Down $538 Billion, Asian Stocks Still Not a Buy for Bocom
(Bloomberg) -- More than $538 billion of Asian stock values have vanished as the region experienced its biggest two-day wipe-out since February. The result? Its shares are now trading at a record-low valuation relative to the S&P 500 Index.
With a multiple of 13.3 times earnings, the MSCI Asia Pacific Index is 35 percent cheaper than the U.S. equity gauge, data compiled by Bloomberg show. On a price-to-book basis, the Asian benchmark is the cheapest since January 2002 relative to the S&P 500.

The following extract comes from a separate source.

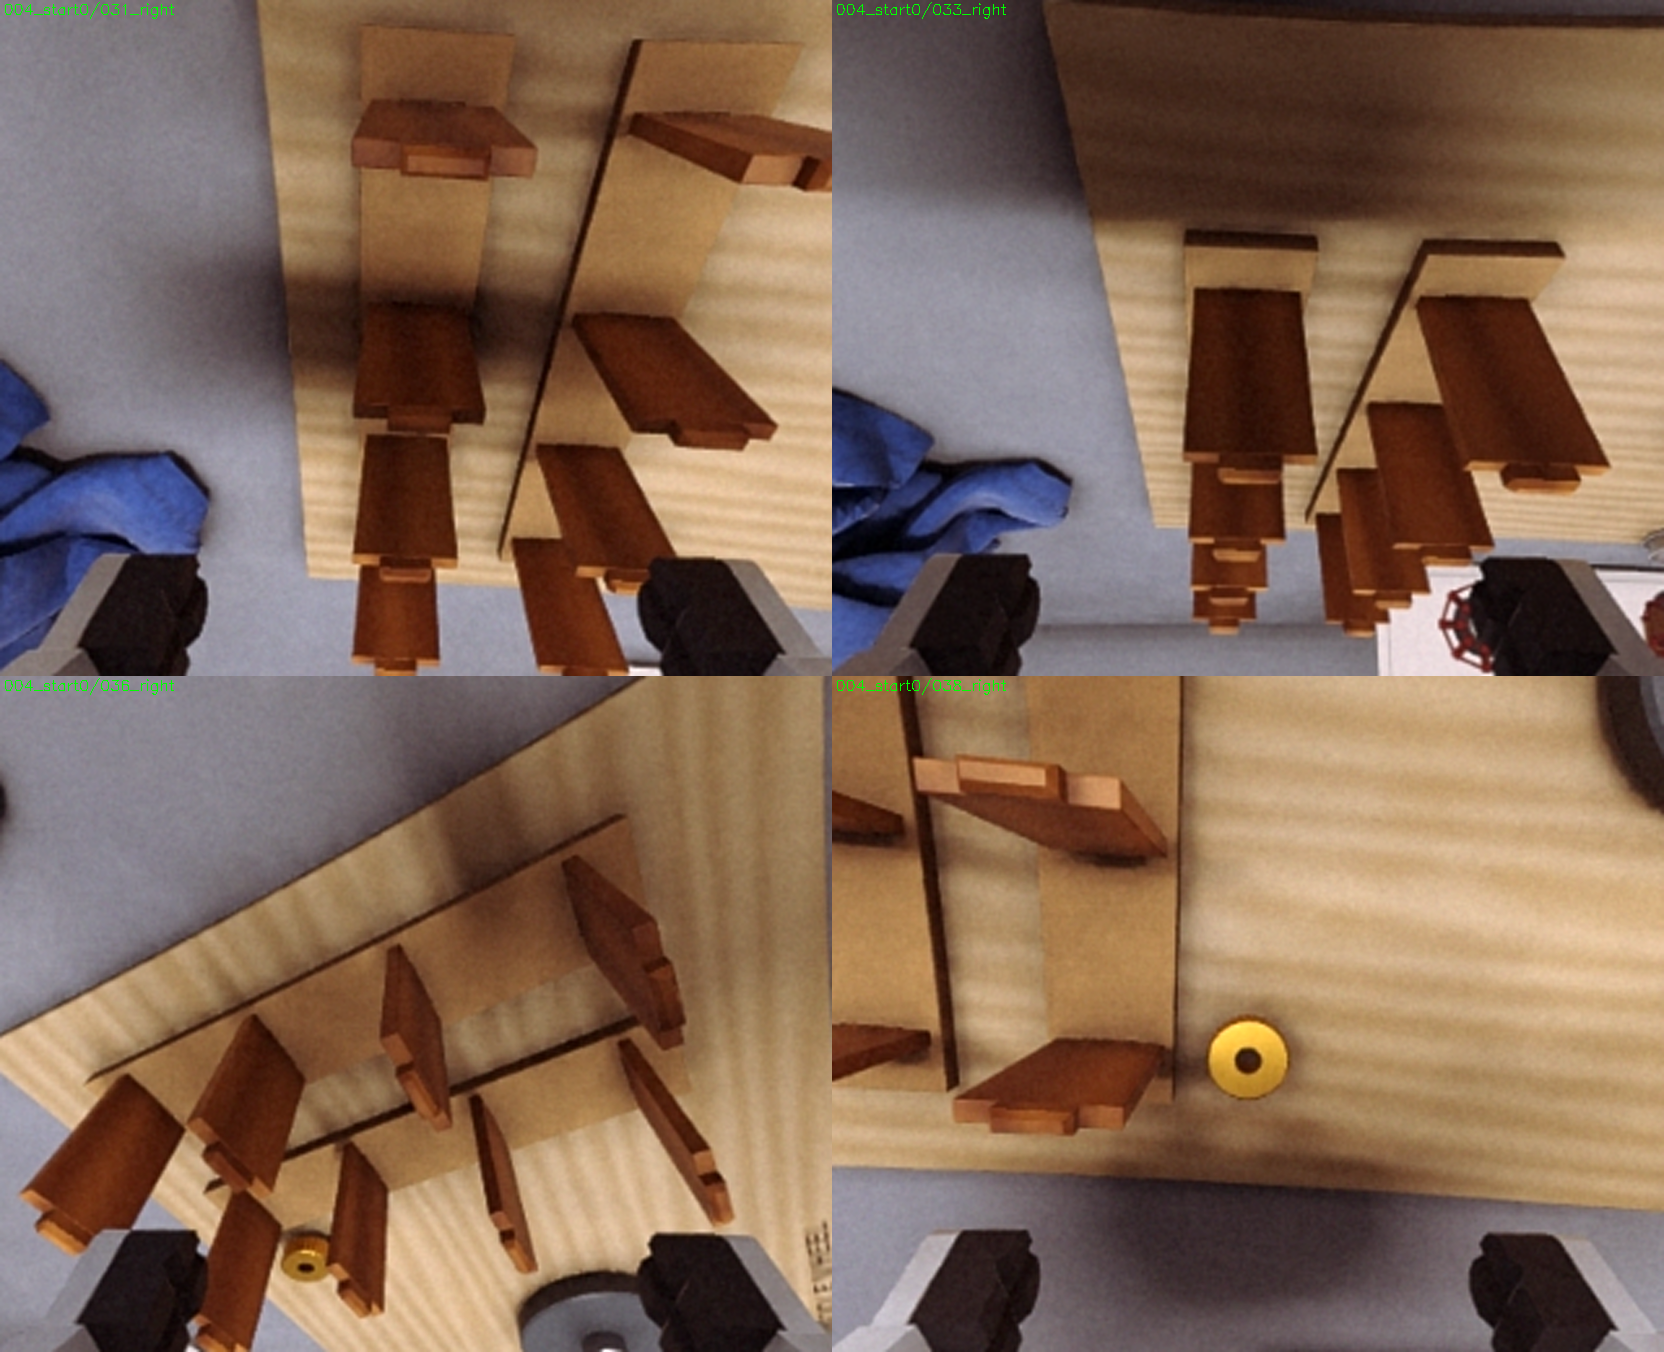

That doesn’t mean it’s time to buy, says Hao Hong, chief strategist at Bocom International Holdings Co. The lira slump has made a psychological indent on investors, and emerging markets will see further outflows, according to Tongli Han, chief investment officer at Deepblue Global Investment Ltd. in Hong Kong.
“It’s risky to long Asian equities simply based on relative valuations,” Hong said. “Despite the valuation gap, if U.S. stocks come down, Asian shares may not be spared. If the euro weakens further on European banks’ exposure to Turkey, a rising dollar will put more pressure on emerging markets.”
The Asian benchmark gauge is heavily weighed toward emerging markets, comprising stocks of countries such as the Philippines, one of this year’s worst equity performers. At the same time, more than a third of the measure is made of Japanese shares, the biggest decliners in 2018 among developed nations.
Those have proved to be hefty burdens: The MSCI Asia Pacific Index’s 6.6 percent slide this year through Monday compares with a 1.1 percent decline for the Stoxx Europe 600 Index and a 5.6 percent gain for the S&P 500.
In the past two days, Japan’s equity market suffered the biggest plunge in market value, with almost $171 billion evaporating. Hong Kong’s followed, losing $111 billion, while South Korea’s was down $60 billion.